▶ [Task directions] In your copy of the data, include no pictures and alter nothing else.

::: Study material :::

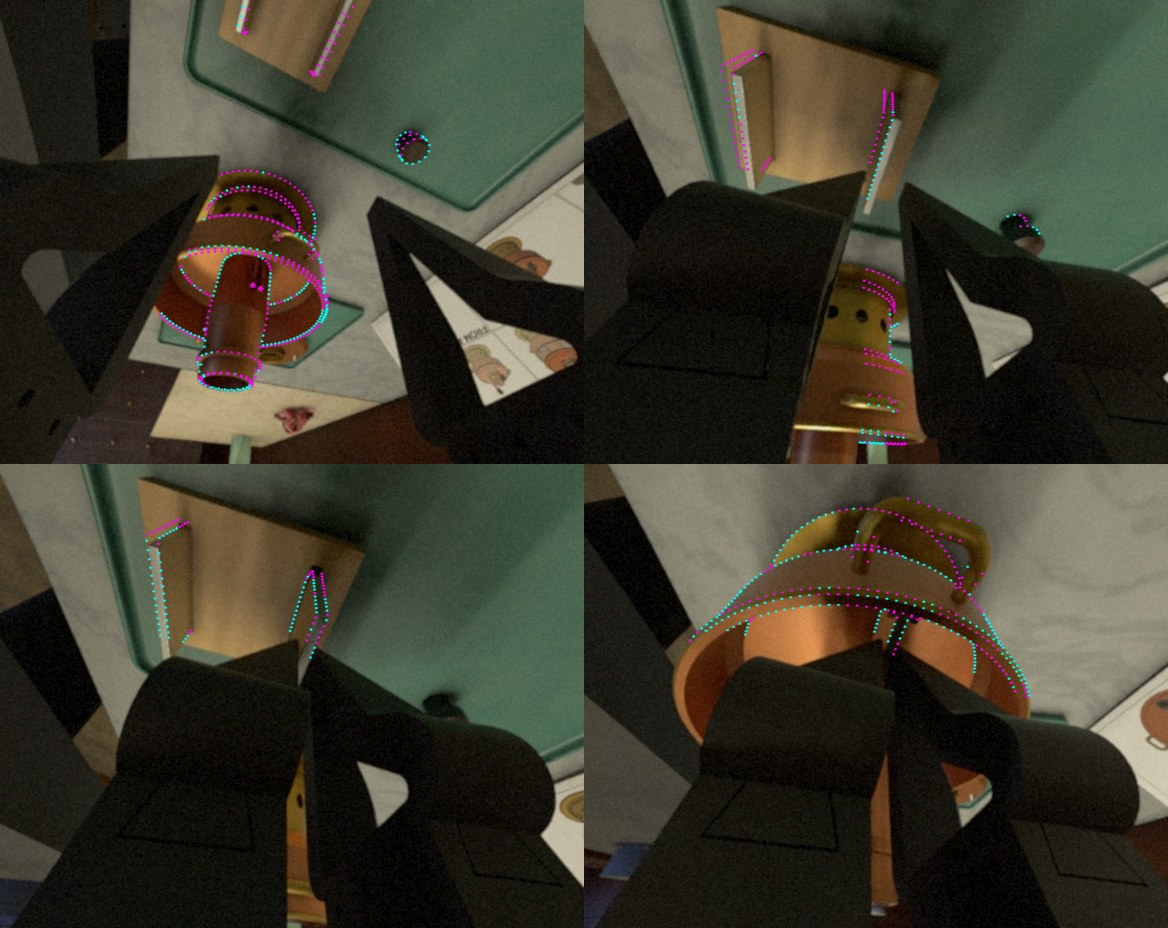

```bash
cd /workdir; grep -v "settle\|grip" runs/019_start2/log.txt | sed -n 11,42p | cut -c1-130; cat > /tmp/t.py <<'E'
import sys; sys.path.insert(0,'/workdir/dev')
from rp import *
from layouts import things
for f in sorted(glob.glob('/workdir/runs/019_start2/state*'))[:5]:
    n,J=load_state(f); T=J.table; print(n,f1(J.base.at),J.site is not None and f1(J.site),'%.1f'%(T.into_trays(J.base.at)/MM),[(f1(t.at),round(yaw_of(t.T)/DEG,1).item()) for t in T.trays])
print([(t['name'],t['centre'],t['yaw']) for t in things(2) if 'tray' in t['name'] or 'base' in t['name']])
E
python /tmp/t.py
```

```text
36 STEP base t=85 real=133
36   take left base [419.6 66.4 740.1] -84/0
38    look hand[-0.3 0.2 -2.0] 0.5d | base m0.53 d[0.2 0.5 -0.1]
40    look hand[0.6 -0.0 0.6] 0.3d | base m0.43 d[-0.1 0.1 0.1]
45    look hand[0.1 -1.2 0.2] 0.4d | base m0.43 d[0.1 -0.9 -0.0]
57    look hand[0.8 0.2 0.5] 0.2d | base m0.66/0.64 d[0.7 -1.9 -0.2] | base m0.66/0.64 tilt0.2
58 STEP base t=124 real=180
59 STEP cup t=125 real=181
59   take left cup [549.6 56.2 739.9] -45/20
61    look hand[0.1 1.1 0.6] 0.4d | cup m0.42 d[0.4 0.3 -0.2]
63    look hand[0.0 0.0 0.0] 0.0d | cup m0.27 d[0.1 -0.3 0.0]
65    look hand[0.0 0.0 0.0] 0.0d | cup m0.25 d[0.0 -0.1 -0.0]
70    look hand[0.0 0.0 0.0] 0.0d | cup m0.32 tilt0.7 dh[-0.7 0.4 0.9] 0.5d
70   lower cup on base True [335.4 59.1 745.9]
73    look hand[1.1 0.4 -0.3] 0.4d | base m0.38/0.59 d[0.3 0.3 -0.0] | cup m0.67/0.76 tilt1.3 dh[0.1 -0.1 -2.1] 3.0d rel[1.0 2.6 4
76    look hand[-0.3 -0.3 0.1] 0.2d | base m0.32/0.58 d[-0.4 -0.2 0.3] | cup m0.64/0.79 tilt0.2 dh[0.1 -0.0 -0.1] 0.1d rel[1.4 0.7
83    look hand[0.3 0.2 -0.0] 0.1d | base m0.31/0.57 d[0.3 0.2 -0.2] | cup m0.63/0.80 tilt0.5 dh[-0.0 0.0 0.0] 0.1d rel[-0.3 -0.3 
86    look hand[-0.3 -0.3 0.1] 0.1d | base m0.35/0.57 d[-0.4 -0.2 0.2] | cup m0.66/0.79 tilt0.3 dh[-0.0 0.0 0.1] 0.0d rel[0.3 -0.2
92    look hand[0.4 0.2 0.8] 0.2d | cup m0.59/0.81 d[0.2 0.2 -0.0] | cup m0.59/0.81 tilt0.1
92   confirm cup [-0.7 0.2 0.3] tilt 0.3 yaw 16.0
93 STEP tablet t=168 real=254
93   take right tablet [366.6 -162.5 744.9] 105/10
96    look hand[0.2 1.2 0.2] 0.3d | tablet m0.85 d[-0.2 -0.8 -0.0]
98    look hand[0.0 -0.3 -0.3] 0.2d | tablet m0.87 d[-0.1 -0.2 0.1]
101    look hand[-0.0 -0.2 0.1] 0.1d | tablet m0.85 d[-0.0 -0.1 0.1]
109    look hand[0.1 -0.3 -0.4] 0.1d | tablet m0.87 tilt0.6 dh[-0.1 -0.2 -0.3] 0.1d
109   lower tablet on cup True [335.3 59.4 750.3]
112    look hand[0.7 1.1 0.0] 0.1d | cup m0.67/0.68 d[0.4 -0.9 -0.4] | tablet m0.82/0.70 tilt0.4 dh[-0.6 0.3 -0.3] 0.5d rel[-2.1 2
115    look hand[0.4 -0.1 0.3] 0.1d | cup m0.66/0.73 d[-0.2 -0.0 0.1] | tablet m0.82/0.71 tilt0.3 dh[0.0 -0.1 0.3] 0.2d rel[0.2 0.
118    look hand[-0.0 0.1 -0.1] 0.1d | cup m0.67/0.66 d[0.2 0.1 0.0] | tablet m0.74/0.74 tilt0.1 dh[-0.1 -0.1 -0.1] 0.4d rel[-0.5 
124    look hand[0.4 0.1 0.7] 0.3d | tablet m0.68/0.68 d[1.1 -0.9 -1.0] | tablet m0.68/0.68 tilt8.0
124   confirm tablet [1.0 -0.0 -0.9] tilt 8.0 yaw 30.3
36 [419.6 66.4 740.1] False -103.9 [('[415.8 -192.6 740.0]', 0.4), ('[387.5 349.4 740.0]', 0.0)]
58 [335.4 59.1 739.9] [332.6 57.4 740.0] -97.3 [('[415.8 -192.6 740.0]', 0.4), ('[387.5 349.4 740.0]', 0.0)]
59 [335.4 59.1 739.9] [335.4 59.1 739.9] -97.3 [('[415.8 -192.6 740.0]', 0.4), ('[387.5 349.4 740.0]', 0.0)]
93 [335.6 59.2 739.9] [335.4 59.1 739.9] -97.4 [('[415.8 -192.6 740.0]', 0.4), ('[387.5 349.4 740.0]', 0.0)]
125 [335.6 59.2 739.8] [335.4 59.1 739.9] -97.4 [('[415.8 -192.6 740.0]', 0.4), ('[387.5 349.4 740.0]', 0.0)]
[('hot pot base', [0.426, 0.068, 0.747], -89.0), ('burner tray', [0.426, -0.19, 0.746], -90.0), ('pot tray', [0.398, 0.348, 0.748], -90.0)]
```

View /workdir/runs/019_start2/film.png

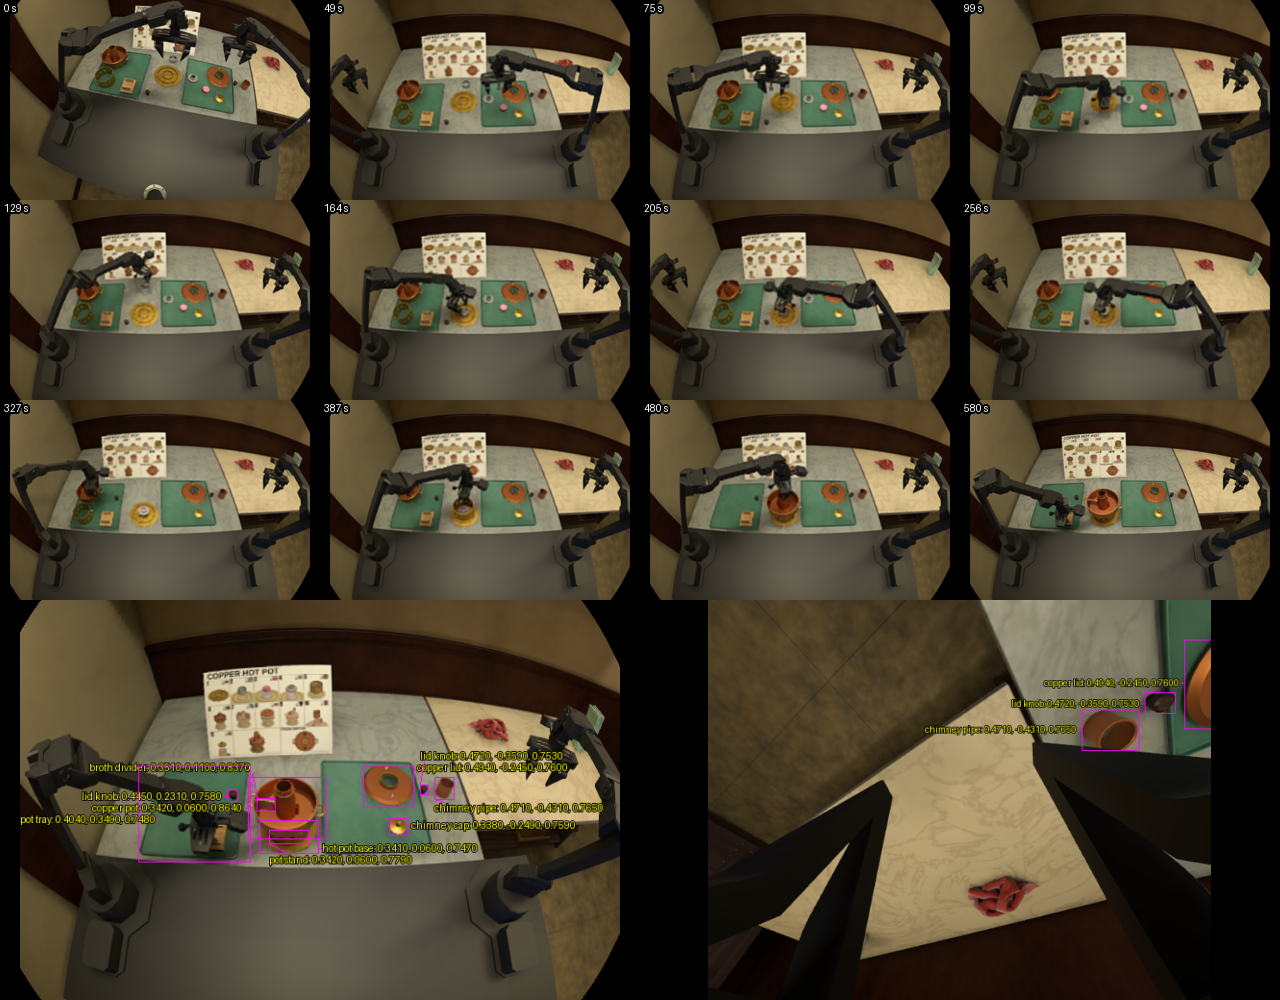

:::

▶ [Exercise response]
```bash
cd /workdir; grep -v "settle\|grip" runs/019_start2/log.txt | sed -n 11,42p | cut -c1-130; cat > /tmp/t.py <<'E'
import sys; sys.path.insert(0,'/workdir/dev')
from rp import *
from layouts import things
for f in sorted(glob.glob('/workdir/runs/019_start2/state*'))[:5]:
    n,J=load_state(f); T=J.table; print(n,f1(J.base.at),J.site is not None and f1(J.site),'%.1f'%(T.into_trays(J.base.at)/MM),[(f1(t.at),round(yaw_of(t.T)/DEG,1).item()) for t in T.trays])
print([(t['name'],t['centre'],t['yaw']) for t in things(2) if 'tray' in t['name'] or 'base' in t['name']])
E
python /tmp/t.py
```

```text
36 STEP base t=85 real=133
36   take left base [419.6 66.4 740.1] -84/0
38    look hand[-0.3 0.2 -2.0] 0.5d | base m0.53 d[0.2 0.5 -0.1]
40    look hand[0.6 -0.0 0.6] 0.3d | base m0.43 d[-0.1 0.1 0.1]
45    look hand[0.1 -1.2 0.2] 0.4d | base m0.43 d[0.1 -0.9 -0.0]
57    look hand[0.8 0.2 0.5] 0.2d | base m0.66/0.64 d[0.7 -1.9 -0.2] | base m0.66/0.64 tilt0.2
58 STEP base t=124 real=180
59 STEP cup t=125 real=181
59   take left cup [549.6 56.2 739.9] -45/20
61    look hand[0.1 1.1 0.6] 0.4d | cup m0.42 d[0.4 0.3 -0.2]
63    look hand[0.0 0.0 0.0] 0.0d | cup m0.27 d[0.1 -0.3 0.0]
65    look hand[0.0 0.0 0.0] 0.0d | cup m0.25 d[0.0 -0.1 -0.0]
70    look hand[0.0 0.0 0.0] 0.0d | cup m0.32 tilt0.7 dh[-0.7 0.4 0.9] 0.5d
70   lower cup on base True [335.4 59.1 745.9]
73    look hand[1.1 0.4 -0.3] 0.4d | base m0.38/0.59 d[0.3 0.3 -0.0] | cup m0.67/0.76 tilt1.3 dh[0.1 -0.1 -2.1] 3.0d rel[1.0 2.6 4
76    look hand[-0.3 -0.3 0.1] 0.2d | base m0.32/0.58 d[-0.4 -0.2 0.3] | cup m0.64/0.79 tilt0.2 dh[0.1 -0.0 -0.1] 0.1d rel[1.4 0.7
83    look hand[0.3 0.2 -0.0] 0.1d | base m0.31/0.57 d[0.3 0.2 -0.2] | cup m0.63/0.80 tilt0.5 dh[-0.0 0.0 0.0] 0.1d rel[-0.3 -0.3 
86    look hand[-0.3 -0.3 0.1] 0.1d | base m0.35/0.57 d[-0.4 -0.2 0.2] | cup m0.66/0.79 tilt0.3 dh[-0.0 0.0 0.1] 0.0d rel[0.3 -0.2
92    look hand[0.4 0.2 0.8] 0.2d | cup m0.59/0.81 d[0.2 0.2 -0.0] | cup m0.59/0.81 tilt0.1
92   confirm cup [-0.7 0.2 0.3] tilt 0.3 yaw 16.0
93 STEP tablet t=168 real=254
93   take right tablet [366.6 -162.5 744.9] 105/10
96    look hand[0.2 1.2 0.2] 0.3d | tablet m0.85 d[-0.2 -0.8 -0.0]
98    look hand[0.0 -0.3 -0.3] 0.2d | tablet m0.87 d[-0.1 -0.2 0.1]
101    look hand[-0.0 -0.2 0.1] 0.1d | tablet m0.85 d[-0.0 -0.1 0.1]
109    look hand[0.1 -0.3 -0.4] 0.1d | tablet m0.87 tilt0.6 dh[-0.1 -0.2 -0.3] 0.1d
109   lower tablet on cup True [335.3 59.4 750.3]
112    look hand[0.7 1.1 0.0] 0.1d | cup m0.67/0.68 d[0.4 -0.9 -0.4] | tablet m0.82/0.70 tilt0.4 dh[-0.6 0.3 -0.3] 0.5d rel[-2.1 2
115    look hand[0.4 -0.1 0.3] 0.1d | cup m0.66/0.73 d[-0.2 -0.0 0.1] | tablet m0.82/0.71 tilt0.3 dh[0.0 -0.1 0.3] 0.2d rel[0.2 0.
118    look hand[-0.0 0.1 -0.1] 0.1d | cup m0.67/0.66 d[0.2 0.1 0.0] | tablet m0.74/0.74 tilt0.1 dh[-0.1 -0.1 -0.1] 0.4d rel[-0.5 
124    look hand[0.4 0.1 0.7] 0.3d | tablet m0.68/0.68 d[1.1 -0.9 -1.0] | tablet m0.68/0.68 tilt8.0
124   confirm tablet [1.0 -0.0 -0.9] tilt 8.0 yaw 30.3
36 [419.6 66.4 740.1] False -103.9 [('[415.8 -192.6 740.0]', 0.4), ('[387.5 349.4 740.0]', 0.0)]
58 [335.4 59.1 739.9] [332.6 57.4 740.0] -97.3 [('[415.8 -192.6 740.0]', 0.4), ('[387.5 349.4 740.0]', 0.0)]
59 [335.4 59.1 739.9] [335.4 59.1 739.9] -97.3 [('[415.8 -192.6 740.0]', 0.4), ('[387.5 349.4 740.0]', 0.0)]
93 [335.6 59.2 739.9] [335.4 59.1 739.9] -97.4 [('[415.8 -192.6 740.0]', 0.4), ('[387.5 349.4 740.0]', 0.0)]
125 [335.6 59.2 739.8] [335.4 59.1 739.9] -97.4 [('[415.8 -192.6 740.0]', 0.4), ('[387.5 349.4 740.0]', 0.0)]
[('hot pot base', [0.426, 0.068, 0.747], -89.0), ('burner tray', [0.426, -0.19, 0.746], -90.0), ('pot tray', [0.398, 0.348, 0.748], -90.0)]
```

View /workdir/runs/019_start2/film.png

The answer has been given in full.